Harimau itu akhirnya berbelok ke kanan dan melangkah pergi membuat Stevan mengelus dada, menenangkan jantungnya yang pasti akan berhenti berdetak jika harimau itu tetap nekat menyerang.

Merasa sudah aman, Stevan dan teman-temannya. Melangkah lebih cepat dan sedikit berlari ke arah rumah ulin yang kini dindingnya sudah mulai terlihat. Tepat di depan rumah mereka bersujud karena berhasil menemukan rumah ulin tersebut.

Tanpa menunggu waktu lagi, Peter lebih dulu melangkah ke atas tangga. Membuka pintu dengan menodongkan tongkat miliknya, jaga-jaga jika saja ada ular atau binatang lainnya, mengingat sudah beberapa minggu rumah itu tidak lagi ditempati.

Stevan juga melangkahkan kakinya menuju anak tangga yang hanya berjumlah delapan tersebut. Ia menyalakan senter sehingga terlihatlah isi rumahnya tersebut. Leny dan Helena juga memasuki rumah setelah Stevan keluar membawa bahan makanan. Sementara yang lain membersihkan rumah itu dari debu.

“Kita bikin makan malam dulu, ya. Ini sudah sore,” ujar Stevan seraya meletakkan bahan-bahan makanan di atas tanah.

Dion dan putra berinisiatif untuk mencari kayu bakar di sekitar rumah tersebut, banyak ranting dan dahan kering berhamburan. Mereka membawanya dan membuat api dengan cepat, sementara Helena dan Leny membereskan rumah agar bisa ditempati untuk tidur.

“Ayo, makam dulu! Nanti lagi dilanjut,” panggil Leo setelah menyiapkan nasi, mie dan sarden.

Akhirnya mereka makan dengan lahap bahkan terasa sangat kenyang setelah berhari-hari lebih sering menahan lapar, bahkan makan seadanya, dan juga tidak jarang hanya memakan buah-buahan yang mereka temui saat berjalan di antara pepohonan dan semak-semak.

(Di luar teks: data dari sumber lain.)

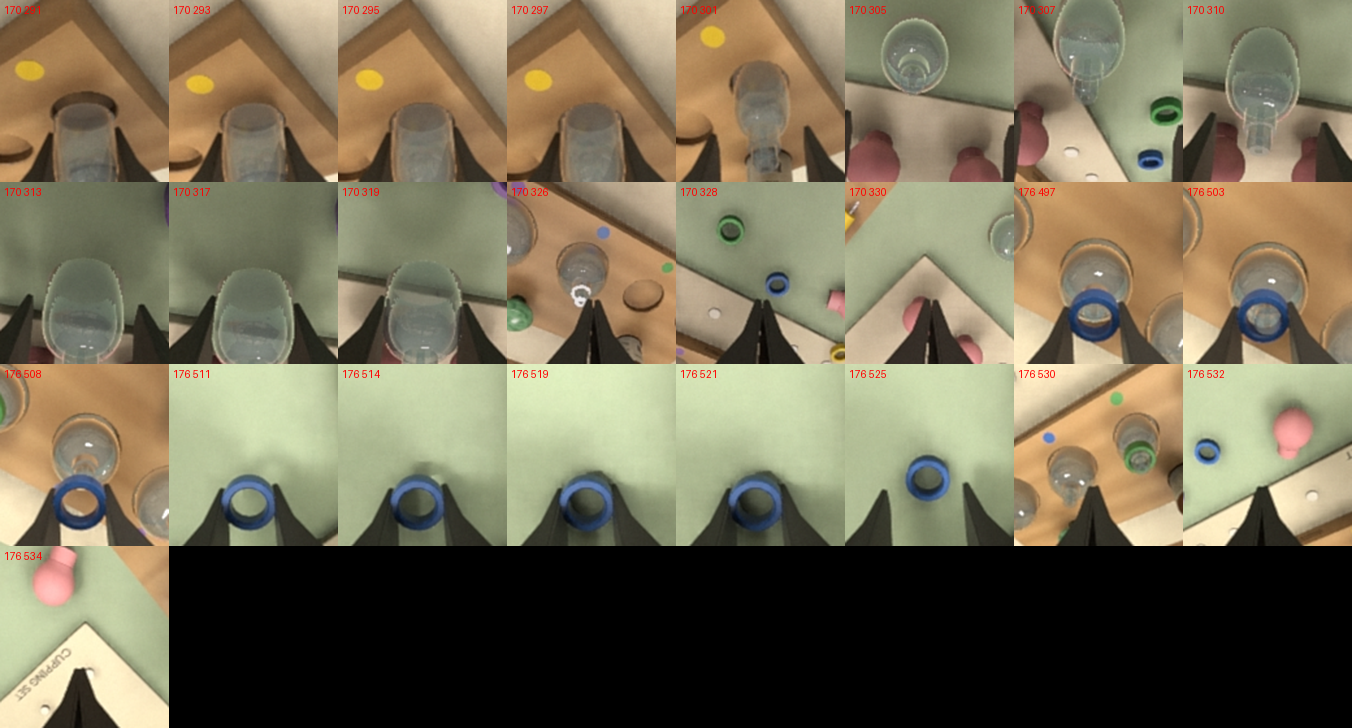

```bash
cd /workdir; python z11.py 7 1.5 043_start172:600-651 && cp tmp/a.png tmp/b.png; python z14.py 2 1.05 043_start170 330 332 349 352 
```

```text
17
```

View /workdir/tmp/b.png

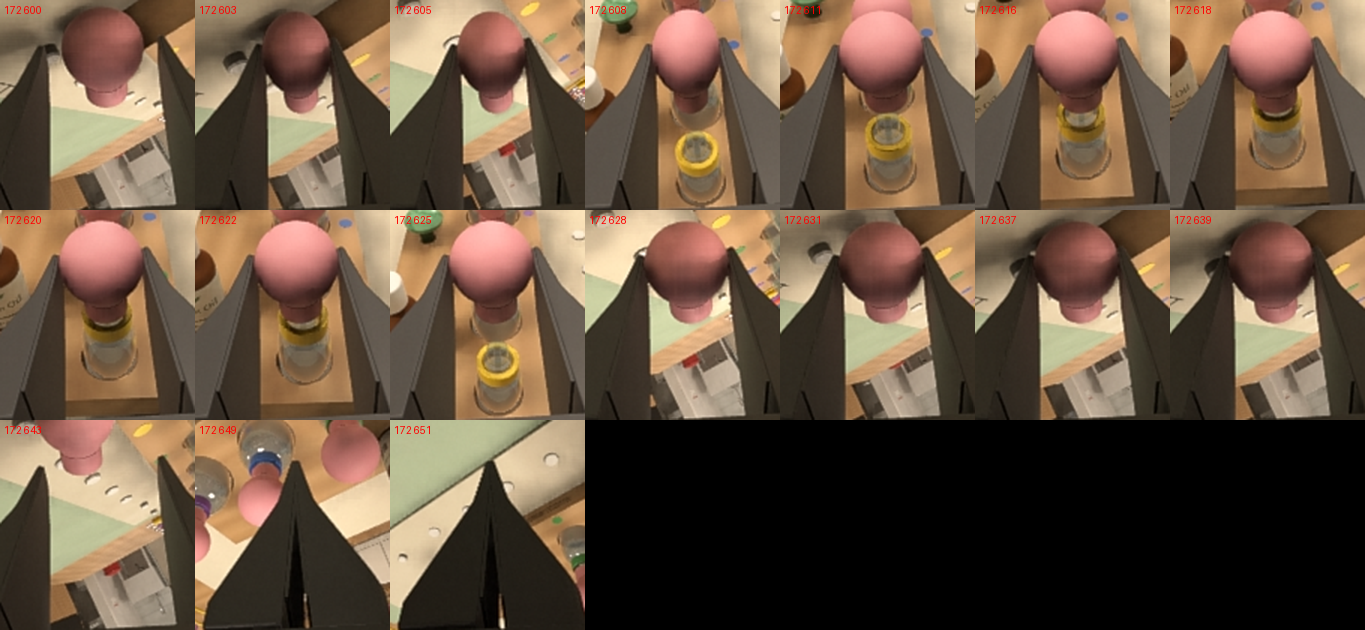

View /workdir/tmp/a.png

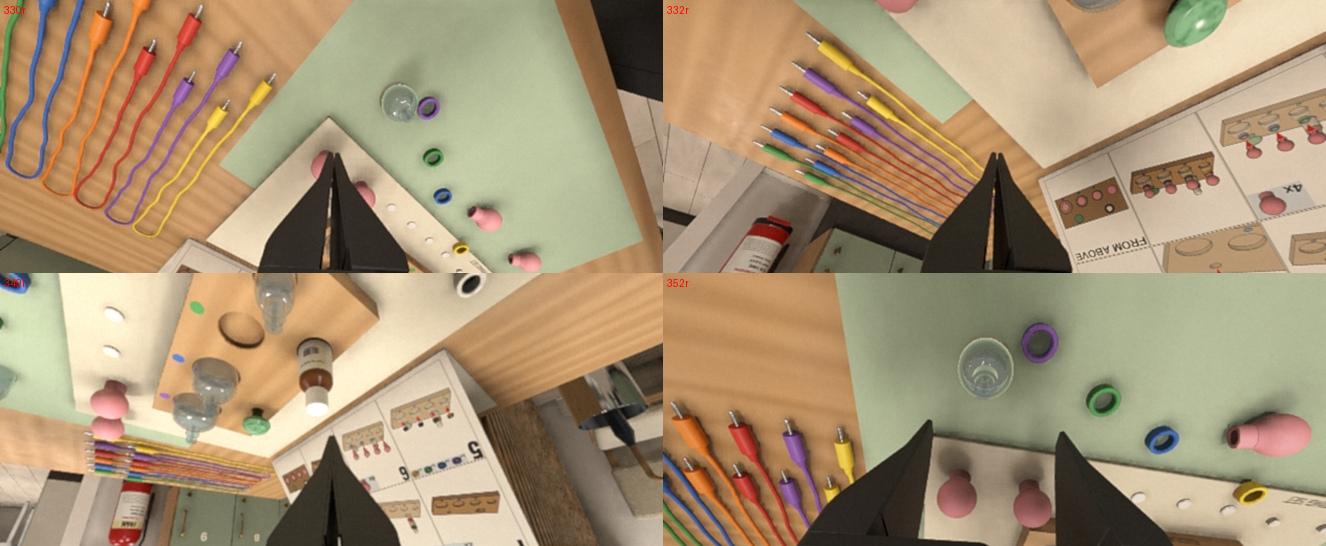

Hari mulai senja, mereka segera masuk ke rumah, mengambil posisi ternyaman untuk tidur dan menyambut pagi lebih baik esok. Banyak rencana yang harus mereka selesaikan. Terlebih lagi bibir pantai sudah di depan mata mereka sehingga dapat meninggalkan pulau itu dengan mudah.

“Karena kita sudah tiba di sini, apa tidak sebaiknya besok kita pulang saja?” usul Leny memecah keheningan malam di dalam rumah ulin.

Mereka semua tidur dalam satu ruangan yang sama, ruangan yang cukup luas karena kedua wanita itu merasa takut tidur di dalam kamar.

“Besok saja dipikirkan, malam ini sebaiknya kita istirahat,” jawab Peter.

“Ide Leny benar, sebaiknya kita kembali saja besok. Pasti orangtua dan keluarga kita sudah menunggu,” ujar Leo menyetujui usul Leny.

“Aku masih ingin membuktikan mimpiku tentang gua itu,” ujar Stevan setelah beberapa menit ruangan itu hening, hanya terdengar suara binatang saling bersahutan di luar.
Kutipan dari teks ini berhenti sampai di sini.